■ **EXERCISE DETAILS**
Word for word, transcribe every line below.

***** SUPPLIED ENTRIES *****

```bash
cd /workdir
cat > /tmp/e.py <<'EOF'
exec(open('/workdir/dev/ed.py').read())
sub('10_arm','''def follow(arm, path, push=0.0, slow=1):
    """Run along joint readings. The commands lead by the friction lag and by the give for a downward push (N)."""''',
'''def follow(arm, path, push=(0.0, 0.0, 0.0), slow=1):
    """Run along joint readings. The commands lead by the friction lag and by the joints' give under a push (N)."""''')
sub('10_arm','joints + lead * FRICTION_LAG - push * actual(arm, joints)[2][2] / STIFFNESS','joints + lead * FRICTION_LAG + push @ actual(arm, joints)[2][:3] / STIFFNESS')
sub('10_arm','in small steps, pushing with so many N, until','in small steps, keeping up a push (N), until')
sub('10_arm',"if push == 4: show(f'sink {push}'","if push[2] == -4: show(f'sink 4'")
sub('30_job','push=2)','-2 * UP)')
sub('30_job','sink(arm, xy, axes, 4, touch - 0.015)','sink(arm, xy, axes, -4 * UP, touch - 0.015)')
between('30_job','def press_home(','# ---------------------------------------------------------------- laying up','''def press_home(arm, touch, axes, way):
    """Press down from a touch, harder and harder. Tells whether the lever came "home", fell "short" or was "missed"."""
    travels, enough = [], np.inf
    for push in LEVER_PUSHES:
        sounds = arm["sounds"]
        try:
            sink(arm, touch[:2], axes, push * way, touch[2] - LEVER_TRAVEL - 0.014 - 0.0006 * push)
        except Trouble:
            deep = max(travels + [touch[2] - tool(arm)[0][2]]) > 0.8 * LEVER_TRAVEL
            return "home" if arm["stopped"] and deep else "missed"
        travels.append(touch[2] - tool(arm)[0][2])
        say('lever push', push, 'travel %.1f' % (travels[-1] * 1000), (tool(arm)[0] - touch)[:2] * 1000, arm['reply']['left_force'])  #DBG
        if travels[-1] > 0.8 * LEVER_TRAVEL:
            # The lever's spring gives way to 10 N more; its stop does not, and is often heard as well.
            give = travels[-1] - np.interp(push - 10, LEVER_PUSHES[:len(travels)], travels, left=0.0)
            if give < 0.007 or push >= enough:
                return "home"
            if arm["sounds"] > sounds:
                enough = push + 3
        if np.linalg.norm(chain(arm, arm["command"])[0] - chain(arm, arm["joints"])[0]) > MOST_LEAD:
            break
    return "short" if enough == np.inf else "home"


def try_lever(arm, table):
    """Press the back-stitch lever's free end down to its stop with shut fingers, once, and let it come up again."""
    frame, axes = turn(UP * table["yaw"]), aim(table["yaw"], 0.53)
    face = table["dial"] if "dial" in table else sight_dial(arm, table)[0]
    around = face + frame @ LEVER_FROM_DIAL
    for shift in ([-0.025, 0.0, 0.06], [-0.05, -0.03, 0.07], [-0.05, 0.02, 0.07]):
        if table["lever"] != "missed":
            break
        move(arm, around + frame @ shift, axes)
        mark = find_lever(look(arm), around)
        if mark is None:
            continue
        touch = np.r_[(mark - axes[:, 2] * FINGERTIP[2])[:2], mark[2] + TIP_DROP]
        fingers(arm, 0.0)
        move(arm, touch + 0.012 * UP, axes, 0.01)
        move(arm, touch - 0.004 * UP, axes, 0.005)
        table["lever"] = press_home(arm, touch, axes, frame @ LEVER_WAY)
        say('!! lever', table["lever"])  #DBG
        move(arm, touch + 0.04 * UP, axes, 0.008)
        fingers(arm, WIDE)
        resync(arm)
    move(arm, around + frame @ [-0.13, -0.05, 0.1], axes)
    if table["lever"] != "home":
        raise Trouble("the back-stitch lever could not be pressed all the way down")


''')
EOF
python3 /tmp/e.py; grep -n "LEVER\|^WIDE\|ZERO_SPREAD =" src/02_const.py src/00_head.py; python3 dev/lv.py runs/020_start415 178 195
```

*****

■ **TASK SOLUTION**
```bash
cd /workdir
cat > /tmp/e.py <<'EOF'
exec(open('/workdir/dev/ed.py').read())
sub('10_arm','''def follow(arm, path, push=0.0, slow=1):
    """Run along joint readings. The commands lead by the friction lag and by the give for a downward push (N)."""''',
'''def follow(arm, path, push=(0.0, 0.0, 0.0), slow=1):
    """Run along joint readings. The commands lead by the friction lag and by the joints' give under a push (N)."""''')
sub('10_arm','joints + lead * FRICTION_LAG - push * actual(arm, joints)[2][2] / STIFFNESS','joints + lead * FRICTION_LAG + push @ actual(arm, joints)[2][:3] / STIFFNESS')
sub('10_arm','in small steps, pushing with so many N, until','in small steps, keeping up a push (N), until')
sub('10_arm',"if push == 4: show(f'sink {push}'","if push[2] == -4: show(f'sink 4'")
sub('30_job','push=2)','-2 * UP)')
sub('30_job','sink(arm, xy, axes, 4, touch - 0.015)','sink(arm, xy, axes, -4 * UP, touch - 0.015)')
between('30_job','def press_home(','# ---------------------------------------------------------------- laying up','''def press_home(arm, touch, axes, way):
    """Press down from a touch, harder and harder. Tells whether the lever came "home", fell "short" or was "missed"."""
    travels, enough = [], np.inf
    for push in LEVER_PUSHES:
        sounds = arm["sounds"]
        try:
            sink(arm, touch[:2], axes, push * way, touch[2] - LEVER_TRAVEL - 0.014 - 0.0006 * push)
        except Trouble:
            deep = max(travels + [touch[2] - tool(arm)[0][2]]) > 0.8 * LEVER_TRAVEL
            return "home" if arm["stopped"] and deep else "missed"
        travels.append(touch[2] - tool(arm)[0][2])
        say('lever push', push, 'travel %.1f' % (travels[-1] * 1000), (tool(arm)[0] - touch)[:2] * 1000, arm['reply']['left_force'])  #DBG
        if travels[-1] > 0.8 * LEVER_TRAVEL:
            # The lever's spring gives way to 10 N more; its stop does not, and is often heard as well.
            give = travels[-1] - np.interp(push - 10, LEVER_PUSHES[:len(travels)], travels, left=0.0)
            if give < 0.007 or push >= enough:
                return "home"
            if arm["sounds"] > sounds:
                enough = push + 3
        if np.linalg.norm(chain(arm, arm["command"])[0] - chain(arm, arm["joints"])[0]) > MOST_LEAD:
            break
    return "short" if enough == np.inf else "home"


def try_lever(arm, table):
    """Press the back-stitch lever's free end down to its stop with shut fingers, once, and let it come up again."""
    frame, axes = turn(UP * table["yaw"]), aim(table["yaw"], 0.53)
    face = table["dial"] if "dial" in table else sight_dial(arm, table)[0]
    around = face + frame @ LEVER_FROM_DIAL
    for shift in ([-0.025, 0.0, 0.06], [-0.05, -0.03, 0.07], [-0.05, 0.02, 0.07]):
        if table["lever"] != "missed":
            break
        move(arm, around + frame @ shift, axes)
        mark = find_lever(look(arm), around)
        if mark is None:
            continue
        touch = np.r_[(mark - axes[:, 2] * FINGERTIP[2])[:2], mark[2] + TIP_DROP]
        fingers(arm, 0.0)
        move(arm, touch + 0.012 * UP, axes, 0.01)
        move(arm, touch - 0.004 * UP, axes, 0.005)
        table["lever"] = press_home(arm, touch, axes, frame @ LEVER_WAY)
        say('!! lever', table["lever"])  #DBG
        move(arm, touch + 0.04 * UP, axes, 0.008)
        fingers(arm, WIDE)
        resync(arm)
    move(arm, around + frame @ [-0.13, -0.05, 0.1], axes)
    if table["lever"] != "home":
        raise Trouble("the back-stitch lever could not be pressed all the way down")


''')
EOF
python3 /tmp/e.py; grep -n "LEVER\|^WIDE\|ZERO_SPREAD =" src/02_const.py src/00_head.py; python3 dev/lv.py runs/020_start415 178 195
```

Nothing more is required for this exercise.